4. The isolated defibrillator of claim 1, wherein the isolation transformer module is a half-bridge isolation transformer module, the half-bridge isolation transformer module is provided with a capacitor and a rectifier, and 2 discharge switches and 2 capacitors form a bridge arm respectively, the bridge arm is connected with a primary coil of a transformer, and an input end of the bridge arm is connected with an energy storage capacitor; the secondary coil of the transformer is connected with the alternating current input end of the rectifier, and the direct current output end of the rectifier is connected with the thoracic impedance of the patient.
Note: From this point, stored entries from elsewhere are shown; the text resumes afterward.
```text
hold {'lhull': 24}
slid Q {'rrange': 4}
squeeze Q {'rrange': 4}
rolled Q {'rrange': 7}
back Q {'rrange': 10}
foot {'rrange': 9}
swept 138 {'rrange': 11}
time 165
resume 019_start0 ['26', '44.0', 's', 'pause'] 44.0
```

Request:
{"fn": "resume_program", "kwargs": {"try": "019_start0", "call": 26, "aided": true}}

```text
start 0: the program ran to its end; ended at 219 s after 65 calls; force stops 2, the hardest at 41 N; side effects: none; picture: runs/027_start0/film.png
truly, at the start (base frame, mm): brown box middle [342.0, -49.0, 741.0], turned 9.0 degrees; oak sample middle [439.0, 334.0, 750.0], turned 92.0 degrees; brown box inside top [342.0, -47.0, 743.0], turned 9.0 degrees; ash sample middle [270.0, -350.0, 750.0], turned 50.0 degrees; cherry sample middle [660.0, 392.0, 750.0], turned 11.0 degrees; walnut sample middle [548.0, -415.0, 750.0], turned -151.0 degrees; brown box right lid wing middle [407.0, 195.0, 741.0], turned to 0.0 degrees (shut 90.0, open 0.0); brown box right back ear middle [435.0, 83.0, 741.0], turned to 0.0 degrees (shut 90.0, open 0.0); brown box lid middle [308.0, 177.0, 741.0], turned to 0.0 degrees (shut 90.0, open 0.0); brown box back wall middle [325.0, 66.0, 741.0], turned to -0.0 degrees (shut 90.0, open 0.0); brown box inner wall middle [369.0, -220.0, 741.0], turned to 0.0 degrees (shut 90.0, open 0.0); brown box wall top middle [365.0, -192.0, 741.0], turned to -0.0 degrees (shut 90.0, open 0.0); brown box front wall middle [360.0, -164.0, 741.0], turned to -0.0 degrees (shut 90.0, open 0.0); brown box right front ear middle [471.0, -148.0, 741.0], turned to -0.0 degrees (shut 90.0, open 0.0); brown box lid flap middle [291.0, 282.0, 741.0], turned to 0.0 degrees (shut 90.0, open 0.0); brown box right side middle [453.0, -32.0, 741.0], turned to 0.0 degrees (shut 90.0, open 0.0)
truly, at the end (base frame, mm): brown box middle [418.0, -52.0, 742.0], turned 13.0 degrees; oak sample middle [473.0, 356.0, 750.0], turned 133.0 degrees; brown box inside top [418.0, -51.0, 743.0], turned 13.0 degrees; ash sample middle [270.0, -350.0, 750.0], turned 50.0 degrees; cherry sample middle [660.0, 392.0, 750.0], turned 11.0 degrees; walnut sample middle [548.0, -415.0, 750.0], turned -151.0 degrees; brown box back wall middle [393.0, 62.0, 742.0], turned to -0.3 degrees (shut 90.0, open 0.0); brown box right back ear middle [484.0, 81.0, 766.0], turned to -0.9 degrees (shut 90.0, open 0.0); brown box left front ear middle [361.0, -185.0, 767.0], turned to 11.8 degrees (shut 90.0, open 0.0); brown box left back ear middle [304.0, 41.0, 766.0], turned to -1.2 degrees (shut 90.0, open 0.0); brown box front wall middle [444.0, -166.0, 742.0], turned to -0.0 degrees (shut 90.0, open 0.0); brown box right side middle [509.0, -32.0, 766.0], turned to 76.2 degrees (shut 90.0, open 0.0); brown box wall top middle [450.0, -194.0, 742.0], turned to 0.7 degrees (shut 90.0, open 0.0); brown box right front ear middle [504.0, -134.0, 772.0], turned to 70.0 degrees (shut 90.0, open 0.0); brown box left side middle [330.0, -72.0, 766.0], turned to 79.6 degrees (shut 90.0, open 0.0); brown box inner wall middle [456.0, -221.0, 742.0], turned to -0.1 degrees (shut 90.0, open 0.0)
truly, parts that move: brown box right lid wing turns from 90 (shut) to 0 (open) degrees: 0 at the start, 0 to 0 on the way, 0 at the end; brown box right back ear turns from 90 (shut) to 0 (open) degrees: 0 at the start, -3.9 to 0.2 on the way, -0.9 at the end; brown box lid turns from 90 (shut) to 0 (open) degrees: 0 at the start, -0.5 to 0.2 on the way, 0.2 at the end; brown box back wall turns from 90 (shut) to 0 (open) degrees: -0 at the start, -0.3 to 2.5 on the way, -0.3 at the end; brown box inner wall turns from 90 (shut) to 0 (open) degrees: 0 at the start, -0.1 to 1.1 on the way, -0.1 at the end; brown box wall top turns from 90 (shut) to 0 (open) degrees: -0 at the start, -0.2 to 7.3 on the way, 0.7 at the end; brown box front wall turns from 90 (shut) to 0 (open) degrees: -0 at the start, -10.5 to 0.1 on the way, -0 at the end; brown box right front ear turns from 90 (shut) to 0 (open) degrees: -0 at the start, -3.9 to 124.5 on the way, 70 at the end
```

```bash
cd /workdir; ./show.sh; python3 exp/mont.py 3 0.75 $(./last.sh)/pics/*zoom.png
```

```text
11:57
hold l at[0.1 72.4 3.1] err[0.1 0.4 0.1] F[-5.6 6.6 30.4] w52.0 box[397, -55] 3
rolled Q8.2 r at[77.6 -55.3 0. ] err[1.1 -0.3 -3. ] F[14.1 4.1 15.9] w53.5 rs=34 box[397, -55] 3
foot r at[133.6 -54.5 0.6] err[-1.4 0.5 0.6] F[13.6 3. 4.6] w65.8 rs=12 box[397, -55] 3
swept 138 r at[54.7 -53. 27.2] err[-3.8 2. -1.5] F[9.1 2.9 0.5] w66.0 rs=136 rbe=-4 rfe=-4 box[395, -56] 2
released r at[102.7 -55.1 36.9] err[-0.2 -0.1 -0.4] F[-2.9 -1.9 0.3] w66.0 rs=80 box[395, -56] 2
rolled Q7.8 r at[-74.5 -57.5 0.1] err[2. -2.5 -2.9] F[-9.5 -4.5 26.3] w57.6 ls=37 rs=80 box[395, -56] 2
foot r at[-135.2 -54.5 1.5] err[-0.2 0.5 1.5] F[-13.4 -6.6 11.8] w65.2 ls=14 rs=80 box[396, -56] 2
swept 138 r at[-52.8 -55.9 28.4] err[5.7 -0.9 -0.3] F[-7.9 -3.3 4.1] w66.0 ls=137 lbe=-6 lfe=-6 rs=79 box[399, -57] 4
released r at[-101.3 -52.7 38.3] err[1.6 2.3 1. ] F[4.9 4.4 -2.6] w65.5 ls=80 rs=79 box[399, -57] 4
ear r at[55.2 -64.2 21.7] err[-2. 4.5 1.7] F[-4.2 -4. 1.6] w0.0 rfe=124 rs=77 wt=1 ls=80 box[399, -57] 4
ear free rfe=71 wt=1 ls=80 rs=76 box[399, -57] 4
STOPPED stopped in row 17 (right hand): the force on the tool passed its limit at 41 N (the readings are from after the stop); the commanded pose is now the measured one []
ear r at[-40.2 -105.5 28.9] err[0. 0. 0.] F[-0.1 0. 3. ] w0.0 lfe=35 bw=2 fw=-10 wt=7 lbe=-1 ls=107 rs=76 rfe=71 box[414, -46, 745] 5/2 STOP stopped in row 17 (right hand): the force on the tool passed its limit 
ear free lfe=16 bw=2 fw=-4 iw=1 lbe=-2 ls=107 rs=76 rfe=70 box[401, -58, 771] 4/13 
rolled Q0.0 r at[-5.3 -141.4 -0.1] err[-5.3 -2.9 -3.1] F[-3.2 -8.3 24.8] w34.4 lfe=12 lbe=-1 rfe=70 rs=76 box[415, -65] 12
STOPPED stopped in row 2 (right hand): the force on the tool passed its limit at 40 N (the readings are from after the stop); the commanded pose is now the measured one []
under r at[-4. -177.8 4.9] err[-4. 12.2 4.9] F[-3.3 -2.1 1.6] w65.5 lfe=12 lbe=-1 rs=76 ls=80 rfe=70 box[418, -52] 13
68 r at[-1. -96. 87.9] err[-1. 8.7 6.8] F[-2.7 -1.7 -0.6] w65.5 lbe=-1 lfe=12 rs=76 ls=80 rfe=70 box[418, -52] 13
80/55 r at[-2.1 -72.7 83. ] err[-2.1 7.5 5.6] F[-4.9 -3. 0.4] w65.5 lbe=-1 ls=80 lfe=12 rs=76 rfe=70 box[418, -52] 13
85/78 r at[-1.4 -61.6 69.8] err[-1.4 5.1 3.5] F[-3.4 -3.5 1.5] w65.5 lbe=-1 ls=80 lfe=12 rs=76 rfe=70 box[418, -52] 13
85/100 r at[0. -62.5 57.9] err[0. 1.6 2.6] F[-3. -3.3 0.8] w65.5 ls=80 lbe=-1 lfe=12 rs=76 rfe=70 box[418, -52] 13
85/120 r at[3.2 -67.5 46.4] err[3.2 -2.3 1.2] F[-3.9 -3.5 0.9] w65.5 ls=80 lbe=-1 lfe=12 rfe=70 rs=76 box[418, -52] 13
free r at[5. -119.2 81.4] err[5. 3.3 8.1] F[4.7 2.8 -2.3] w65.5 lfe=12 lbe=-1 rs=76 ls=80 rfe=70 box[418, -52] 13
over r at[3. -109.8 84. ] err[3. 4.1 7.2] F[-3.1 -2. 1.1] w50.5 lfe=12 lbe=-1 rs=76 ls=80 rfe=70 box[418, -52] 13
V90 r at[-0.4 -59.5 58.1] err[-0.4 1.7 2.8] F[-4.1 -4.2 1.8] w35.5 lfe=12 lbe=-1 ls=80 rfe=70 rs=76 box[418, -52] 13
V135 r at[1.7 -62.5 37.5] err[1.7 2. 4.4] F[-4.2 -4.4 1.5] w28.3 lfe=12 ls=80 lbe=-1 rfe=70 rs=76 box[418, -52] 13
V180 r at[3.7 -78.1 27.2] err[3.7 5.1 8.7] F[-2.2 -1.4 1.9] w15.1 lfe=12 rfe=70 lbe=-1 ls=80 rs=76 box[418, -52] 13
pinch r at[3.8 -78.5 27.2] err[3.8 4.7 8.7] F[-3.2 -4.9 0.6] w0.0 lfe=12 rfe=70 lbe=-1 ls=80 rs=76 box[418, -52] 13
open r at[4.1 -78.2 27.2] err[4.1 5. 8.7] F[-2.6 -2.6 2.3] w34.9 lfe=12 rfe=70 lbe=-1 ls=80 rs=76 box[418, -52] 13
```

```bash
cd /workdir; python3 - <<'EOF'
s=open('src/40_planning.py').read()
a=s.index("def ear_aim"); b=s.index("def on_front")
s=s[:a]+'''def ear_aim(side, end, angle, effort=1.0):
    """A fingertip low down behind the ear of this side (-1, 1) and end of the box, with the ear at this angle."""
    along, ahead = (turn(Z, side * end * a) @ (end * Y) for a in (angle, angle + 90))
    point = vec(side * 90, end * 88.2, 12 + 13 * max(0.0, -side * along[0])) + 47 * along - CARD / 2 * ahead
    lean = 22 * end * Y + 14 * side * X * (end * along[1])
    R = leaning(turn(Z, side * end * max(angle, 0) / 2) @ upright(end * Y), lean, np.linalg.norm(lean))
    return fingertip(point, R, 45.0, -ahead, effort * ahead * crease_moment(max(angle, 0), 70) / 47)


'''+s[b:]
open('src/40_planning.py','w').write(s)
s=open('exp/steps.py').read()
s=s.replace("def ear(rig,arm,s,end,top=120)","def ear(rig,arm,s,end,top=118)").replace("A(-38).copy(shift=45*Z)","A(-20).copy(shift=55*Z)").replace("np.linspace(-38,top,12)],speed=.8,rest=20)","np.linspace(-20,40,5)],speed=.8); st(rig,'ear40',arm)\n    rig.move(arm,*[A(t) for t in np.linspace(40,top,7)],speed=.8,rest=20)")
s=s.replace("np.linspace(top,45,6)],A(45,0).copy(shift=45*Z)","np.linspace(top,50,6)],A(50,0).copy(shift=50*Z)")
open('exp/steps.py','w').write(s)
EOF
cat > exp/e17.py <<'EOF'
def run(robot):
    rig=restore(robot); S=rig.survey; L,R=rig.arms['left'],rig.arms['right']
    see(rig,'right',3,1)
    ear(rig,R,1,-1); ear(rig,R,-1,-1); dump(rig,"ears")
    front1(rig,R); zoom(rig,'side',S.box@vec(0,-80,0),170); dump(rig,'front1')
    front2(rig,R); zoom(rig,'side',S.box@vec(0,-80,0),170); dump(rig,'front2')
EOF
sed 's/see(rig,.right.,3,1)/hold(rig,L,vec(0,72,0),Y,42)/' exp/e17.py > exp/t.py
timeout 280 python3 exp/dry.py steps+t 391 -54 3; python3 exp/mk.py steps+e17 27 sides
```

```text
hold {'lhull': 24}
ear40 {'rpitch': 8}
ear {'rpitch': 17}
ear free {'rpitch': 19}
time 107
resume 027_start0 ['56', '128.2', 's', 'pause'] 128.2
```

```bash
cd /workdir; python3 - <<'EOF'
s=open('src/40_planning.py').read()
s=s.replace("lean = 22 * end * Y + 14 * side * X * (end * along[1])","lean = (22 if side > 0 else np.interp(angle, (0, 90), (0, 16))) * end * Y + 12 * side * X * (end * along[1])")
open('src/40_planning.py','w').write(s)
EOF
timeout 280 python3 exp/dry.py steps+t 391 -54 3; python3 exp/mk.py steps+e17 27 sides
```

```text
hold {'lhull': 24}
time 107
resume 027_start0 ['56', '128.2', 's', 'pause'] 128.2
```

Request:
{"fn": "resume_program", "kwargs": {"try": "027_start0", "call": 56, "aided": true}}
5. The isolated defibrillator of claim 2 or 4, wherein the discharge switches are alternately turned on during defibrillation, and a symmetrical voltage waveform is output from the secondary coil of the transformer, rectified by the rectifier and then converted into direct current, and applied to the thoracic impedance of the patient to achieve discharge defibrillation.

6. The isolated defibrillator of claim 1, wherein the isolation transformer module is a full-bridge isolation transformer module, the full-bridge isolation transformer module is provided with a rectifier and 4 discharge switches, the 4 discharge switches form two bridge arms of a full-bridge rectifier, connection points of the two bridge arms are respectively connected with a primary coil of the transformer, and input ends of the bridge arms are connected with the energy storage capacitor; the secondary coil of the transformer is connected with the alternating current input end of the rectifier, and the direct current output end of the rectifier is connected with the thoracic impedance of the patient.

7. The isolated defibrillator of claim 6, wherein during defibrillation, the diagonal discharge switch sets are alternately turned on, so that a symmetrical voltage waveform is output from the secondary coil of the transformer, and is rectified by the rectifier to be a direct current, which is applied to the thoracic impedance of the patient to achieve discharge defibrillation.